La faune reflète également l'histoire insulaire. Les mammifères terrestres indigènes sont relativement rares. Ils sont principalement représentés par des chauves-souris diverses et l'endémique hutia de la Jamaïque (Geocapromys brownii). En revanche, l'avifaune est particulièrement riche et remarquable par ses espèces endémiques, comme le Colibri à bec rouge (oiseau national), le Todier de la Jamaïque, et de nombreuses espèces de pigeons, hiboux et passereaux uniques. L'île est également une escale importante pour les oiseaux migrateurs. Les reptiles et les amphibiens présentent également un endémisme élevé, avec une grande diversité de grenouilles (dont de nombreuses espèces du genre Eleutherodactylus), de lézards (anoles, iguanes, dont l'Iguane de la Jamaïque, Cyclura collei, gravement menacé), et de serpents non venimeux comme le boa de la Jamaïque. La diversité des insectes est immense. Elle comprend des espèces emblématiques et menacées comme le grand Papillon queue-d'hirondelle de la Jamaïque (Pterourus homerus).

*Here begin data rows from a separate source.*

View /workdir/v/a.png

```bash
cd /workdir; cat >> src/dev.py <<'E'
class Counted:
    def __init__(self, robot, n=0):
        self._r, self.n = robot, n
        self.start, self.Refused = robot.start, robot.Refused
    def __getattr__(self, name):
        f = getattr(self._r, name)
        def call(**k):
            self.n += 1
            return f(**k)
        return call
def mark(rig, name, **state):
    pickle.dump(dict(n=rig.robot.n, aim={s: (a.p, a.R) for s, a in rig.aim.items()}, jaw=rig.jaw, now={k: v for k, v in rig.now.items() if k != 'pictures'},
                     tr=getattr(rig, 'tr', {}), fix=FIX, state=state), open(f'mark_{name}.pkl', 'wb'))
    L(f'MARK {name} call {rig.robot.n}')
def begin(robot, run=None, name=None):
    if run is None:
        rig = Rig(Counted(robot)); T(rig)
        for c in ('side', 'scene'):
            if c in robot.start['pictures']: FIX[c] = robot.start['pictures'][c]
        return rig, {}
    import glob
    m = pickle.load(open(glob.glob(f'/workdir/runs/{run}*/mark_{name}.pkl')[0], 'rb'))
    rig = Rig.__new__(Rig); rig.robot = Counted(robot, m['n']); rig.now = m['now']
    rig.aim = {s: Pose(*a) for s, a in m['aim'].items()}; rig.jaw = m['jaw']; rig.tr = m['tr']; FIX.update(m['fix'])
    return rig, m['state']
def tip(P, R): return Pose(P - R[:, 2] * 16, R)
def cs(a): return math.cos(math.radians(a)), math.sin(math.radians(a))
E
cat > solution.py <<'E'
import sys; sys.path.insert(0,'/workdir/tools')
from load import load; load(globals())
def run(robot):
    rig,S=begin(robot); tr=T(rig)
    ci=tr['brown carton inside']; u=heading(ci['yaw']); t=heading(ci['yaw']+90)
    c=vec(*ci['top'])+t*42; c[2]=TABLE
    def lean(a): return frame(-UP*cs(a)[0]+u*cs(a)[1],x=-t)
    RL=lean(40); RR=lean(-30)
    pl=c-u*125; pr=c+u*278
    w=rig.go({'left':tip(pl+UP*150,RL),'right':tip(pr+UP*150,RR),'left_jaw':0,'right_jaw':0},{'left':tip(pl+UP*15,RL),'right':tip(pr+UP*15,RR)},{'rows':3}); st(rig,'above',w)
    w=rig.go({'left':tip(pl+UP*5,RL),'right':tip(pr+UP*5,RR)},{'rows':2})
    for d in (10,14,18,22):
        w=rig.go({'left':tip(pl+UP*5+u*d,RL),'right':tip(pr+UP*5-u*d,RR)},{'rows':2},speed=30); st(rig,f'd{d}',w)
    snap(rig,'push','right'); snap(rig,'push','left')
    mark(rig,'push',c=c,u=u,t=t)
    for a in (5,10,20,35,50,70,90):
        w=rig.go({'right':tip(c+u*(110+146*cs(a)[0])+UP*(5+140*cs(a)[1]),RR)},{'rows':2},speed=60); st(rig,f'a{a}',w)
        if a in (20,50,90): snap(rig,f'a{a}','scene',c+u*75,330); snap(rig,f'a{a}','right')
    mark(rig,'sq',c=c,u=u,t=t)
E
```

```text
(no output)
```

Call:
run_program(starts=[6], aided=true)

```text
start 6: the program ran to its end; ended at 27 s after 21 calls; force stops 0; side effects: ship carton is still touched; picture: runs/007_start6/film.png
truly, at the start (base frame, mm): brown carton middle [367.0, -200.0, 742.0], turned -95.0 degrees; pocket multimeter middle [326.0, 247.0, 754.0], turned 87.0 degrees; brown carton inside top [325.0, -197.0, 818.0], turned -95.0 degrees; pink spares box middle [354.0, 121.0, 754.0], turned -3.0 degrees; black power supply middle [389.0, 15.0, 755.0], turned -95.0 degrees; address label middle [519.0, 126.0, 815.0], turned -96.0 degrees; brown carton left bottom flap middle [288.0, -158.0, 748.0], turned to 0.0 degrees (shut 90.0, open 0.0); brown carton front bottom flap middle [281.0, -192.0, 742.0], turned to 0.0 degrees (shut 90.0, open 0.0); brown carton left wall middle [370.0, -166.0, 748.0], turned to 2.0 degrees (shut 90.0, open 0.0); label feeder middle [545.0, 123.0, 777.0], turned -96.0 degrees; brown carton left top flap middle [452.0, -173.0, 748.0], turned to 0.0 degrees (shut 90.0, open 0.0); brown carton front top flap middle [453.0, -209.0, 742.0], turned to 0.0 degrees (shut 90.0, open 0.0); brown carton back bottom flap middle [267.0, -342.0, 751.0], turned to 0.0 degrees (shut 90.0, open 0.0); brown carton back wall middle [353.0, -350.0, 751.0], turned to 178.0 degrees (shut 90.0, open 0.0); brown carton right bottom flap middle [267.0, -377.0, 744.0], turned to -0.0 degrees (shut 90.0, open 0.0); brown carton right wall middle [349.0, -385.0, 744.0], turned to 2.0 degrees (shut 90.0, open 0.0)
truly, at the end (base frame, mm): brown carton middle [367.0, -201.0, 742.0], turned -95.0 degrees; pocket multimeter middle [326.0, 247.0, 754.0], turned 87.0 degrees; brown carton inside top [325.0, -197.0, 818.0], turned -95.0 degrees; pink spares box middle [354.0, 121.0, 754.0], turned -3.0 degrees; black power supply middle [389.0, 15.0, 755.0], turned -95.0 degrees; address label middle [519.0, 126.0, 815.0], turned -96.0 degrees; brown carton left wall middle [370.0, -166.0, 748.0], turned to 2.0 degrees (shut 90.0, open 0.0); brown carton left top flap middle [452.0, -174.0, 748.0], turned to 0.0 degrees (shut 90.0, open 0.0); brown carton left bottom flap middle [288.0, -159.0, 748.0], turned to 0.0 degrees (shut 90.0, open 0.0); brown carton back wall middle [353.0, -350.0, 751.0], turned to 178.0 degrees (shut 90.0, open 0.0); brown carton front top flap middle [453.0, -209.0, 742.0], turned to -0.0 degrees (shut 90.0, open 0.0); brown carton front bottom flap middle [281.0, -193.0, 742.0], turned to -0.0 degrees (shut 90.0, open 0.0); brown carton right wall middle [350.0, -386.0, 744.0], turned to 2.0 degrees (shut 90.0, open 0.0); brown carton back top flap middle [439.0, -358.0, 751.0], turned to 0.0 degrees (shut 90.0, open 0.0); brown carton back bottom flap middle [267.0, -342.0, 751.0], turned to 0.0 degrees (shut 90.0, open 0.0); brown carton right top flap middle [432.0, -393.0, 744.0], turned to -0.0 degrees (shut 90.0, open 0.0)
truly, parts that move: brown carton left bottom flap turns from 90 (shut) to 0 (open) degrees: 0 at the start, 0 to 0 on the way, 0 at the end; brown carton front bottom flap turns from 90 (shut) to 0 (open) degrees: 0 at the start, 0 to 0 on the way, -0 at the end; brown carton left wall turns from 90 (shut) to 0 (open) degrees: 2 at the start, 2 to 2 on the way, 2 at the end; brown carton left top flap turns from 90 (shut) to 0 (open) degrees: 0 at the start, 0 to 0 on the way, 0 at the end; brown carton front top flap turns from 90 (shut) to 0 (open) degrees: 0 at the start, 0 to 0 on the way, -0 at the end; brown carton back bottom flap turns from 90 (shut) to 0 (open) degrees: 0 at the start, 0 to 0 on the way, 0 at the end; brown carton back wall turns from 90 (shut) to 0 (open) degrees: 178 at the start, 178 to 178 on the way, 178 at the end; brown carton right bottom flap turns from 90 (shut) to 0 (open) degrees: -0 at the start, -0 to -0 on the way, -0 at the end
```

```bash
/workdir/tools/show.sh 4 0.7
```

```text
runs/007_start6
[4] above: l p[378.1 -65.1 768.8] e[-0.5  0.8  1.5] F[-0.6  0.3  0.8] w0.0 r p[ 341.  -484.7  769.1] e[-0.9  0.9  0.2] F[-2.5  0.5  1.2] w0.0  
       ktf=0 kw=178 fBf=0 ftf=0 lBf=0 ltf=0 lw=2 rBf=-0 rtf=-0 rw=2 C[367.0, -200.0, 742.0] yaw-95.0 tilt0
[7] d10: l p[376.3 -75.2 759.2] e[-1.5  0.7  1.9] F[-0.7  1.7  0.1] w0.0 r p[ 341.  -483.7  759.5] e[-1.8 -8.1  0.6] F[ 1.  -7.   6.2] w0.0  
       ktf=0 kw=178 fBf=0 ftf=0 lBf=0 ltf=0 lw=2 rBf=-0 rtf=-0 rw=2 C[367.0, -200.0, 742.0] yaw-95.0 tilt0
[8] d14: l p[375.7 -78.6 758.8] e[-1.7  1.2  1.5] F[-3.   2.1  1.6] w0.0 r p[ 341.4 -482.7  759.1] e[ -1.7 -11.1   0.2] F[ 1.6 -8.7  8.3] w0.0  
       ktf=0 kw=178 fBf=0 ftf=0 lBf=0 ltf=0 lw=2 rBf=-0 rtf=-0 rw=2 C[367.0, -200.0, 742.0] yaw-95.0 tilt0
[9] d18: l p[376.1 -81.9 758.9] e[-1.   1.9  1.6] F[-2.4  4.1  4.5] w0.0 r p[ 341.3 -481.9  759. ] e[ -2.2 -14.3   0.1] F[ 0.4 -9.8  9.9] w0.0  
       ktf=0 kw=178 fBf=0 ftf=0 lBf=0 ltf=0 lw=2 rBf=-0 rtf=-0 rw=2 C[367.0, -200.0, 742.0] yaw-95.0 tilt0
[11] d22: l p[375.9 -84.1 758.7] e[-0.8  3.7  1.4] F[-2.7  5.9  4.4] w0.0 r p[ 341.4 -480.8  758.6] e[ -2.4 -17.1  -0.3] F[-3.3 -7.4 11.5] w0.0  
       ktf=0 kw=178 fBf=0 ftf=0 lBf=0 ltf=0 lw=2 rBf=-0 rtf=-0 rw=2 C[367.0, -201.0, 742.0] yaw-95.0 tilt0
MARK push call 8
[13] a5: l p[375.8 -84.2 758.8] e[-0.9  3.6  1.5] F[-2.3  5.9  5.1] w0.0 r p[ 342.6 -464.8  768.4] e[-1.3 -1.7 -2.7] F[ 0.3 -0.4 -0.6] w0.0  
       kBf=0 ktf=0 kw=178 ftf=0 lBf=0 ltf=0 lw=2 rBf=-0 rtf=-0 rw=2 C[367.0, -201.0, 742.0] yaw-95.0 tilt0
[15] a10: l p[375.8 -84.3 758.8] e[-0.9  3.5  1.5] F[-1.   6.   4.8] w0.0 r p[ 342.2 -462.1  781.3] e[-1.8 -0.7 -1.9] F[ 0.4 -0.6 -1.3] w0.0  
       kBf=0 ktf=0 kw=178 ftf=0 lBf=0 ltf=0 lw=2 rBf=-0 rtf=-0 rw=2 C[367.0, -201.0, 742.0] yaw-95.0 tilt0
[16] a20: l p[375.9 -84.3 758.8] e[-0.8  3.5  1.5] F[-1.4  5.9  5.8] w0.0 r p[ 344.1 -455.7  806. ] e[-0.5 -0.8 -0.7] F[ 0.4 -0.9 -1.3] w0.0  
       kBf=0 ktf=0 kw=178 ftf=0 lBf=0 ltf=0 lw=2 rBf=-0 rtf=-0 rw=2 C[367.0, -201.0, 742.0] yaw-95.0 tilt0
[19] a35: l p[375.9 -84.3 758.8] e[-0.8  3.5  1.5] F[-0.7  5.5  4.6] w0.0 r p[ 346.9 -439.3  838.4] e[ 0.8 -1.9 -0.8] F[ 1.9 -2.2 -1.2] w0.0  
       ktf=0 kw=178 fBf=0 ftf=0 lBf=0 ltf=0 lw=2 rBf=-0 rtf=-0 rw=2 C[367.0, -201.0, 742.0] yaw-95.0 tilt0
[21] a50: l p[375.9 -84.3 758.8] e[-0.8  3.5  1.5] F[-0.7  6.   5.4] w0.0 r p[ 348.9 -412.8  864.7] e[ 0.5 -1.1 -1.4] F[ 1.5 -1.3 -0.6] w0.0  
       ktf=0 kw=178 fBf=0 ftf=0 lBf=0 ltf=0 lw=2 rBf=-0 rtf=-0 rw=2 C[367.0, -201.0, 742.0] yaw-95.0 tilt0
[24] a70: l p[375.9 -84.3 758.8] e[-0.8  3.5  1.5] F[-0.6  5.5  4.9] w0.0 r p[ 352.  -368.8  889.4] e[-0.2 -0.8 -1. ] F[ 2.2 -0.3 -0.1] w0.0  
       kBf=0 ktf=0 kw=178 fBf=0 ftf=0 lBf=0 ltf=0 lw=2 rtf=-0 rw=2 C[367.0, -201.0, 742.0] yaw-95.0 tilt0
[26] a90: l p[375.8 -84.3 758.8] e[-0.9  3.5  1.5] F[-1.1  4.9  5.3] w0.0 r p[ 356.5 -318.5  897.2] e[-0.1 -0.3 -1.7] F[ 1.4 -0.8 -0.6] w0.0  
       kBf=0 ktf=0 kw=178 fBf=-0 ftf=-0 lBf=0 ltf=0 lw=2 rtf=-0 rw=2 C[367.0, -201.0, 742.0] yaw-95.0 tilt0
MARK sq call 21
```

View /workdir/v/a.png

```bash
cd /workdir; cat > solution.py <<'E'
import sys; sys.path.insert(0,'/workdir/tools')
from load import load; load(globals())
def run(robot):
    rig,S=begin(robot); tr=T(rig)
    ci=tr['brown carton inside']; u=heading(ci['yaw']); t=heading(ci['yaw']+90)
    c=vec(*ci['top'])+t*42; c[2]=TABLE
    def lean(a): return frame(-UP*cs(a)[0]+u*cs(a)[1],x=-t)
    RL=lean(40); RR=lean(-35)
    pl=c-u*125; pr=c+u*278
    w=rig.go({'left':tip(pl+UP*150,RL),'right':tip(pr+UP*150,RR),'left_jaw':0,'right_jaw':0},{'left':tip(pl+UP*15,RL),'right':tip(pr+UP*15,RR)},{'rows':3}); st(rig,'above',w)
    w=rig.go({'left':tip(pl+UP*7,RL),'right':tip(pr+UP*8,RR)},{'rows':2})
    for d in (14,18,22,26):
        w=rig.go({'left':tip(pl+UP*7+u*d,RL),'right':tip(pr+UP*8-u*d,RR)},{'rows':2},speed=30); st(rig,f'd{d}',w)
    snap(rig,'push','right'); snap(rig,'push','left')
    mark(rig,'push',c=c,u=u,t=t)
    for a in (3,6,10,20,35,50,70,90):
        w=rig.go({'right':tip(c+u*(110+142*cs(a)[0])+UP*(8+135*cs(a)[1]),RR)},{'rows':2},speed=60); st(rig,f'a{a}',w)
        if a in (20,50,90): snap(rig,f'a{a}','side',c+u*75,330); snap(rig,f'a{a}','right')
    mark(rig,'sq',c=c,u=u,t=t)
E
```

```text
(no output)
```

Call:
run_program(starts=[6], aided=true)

Les eaux douces abritent quelques espèces de poissons et d'invertébrés endémiques, tandis que les écosystèmes marins environnants soutiennent une vie marine variée, bien que soumise à des pressions.

La perte et la fragmentation des habitats dues à l'agriculture, au développement et à l'exploitation forestière sont des préoccupations majeures. Les espèces introduites, comme la mangouste, ont eu des effets dévastateurs sur les populations d'animaux indigènes. Le changement climatique, avec l'élévation du niveau de la mer et l'augmentation de l'intensité des ouragans, représente une menace croissante pour les écosystèmes côtiers et intérieurs. Des efforts de conservation sont en cours, avec la création de zones protégées et des programmes de restauration des espèces.

Géographie humaine de la Jamaïque

Population.
La population de la Jamaïque s'établit aux alentours de 2,8 à 3 millions d'habitants. Ce chiffre semble relativement stable, voire en légère diminution par moments, non pas en raison de faibles taux de natalité intrinsèques, mais principalement à cause d'un taux d'émigration très élevé qui caractérise l'île depuis des décennies.

De nombreux Jamaïcains partent s'installer principalement aux États-Unis, au Royaume-Uni et au Canada. Ce phénomène entraîne un exode des compétences qui peut freiner le développement, mais génère également d'importantes remises de fonds (remittances) envoyées par la diaspora, lesquelles constituent une part cruciale de l'économie nationale. Sur le plan social, cette émigration a des conséquences profondes : elle modifie la structure familiale (avec la prévalence de familles transnationales et de foyers dirigés par des femmes ou des grands-parents), influence les aspirations des jeunes et maintient des liens forts, bien que parfois tendus, entre l'île et ses expatriés.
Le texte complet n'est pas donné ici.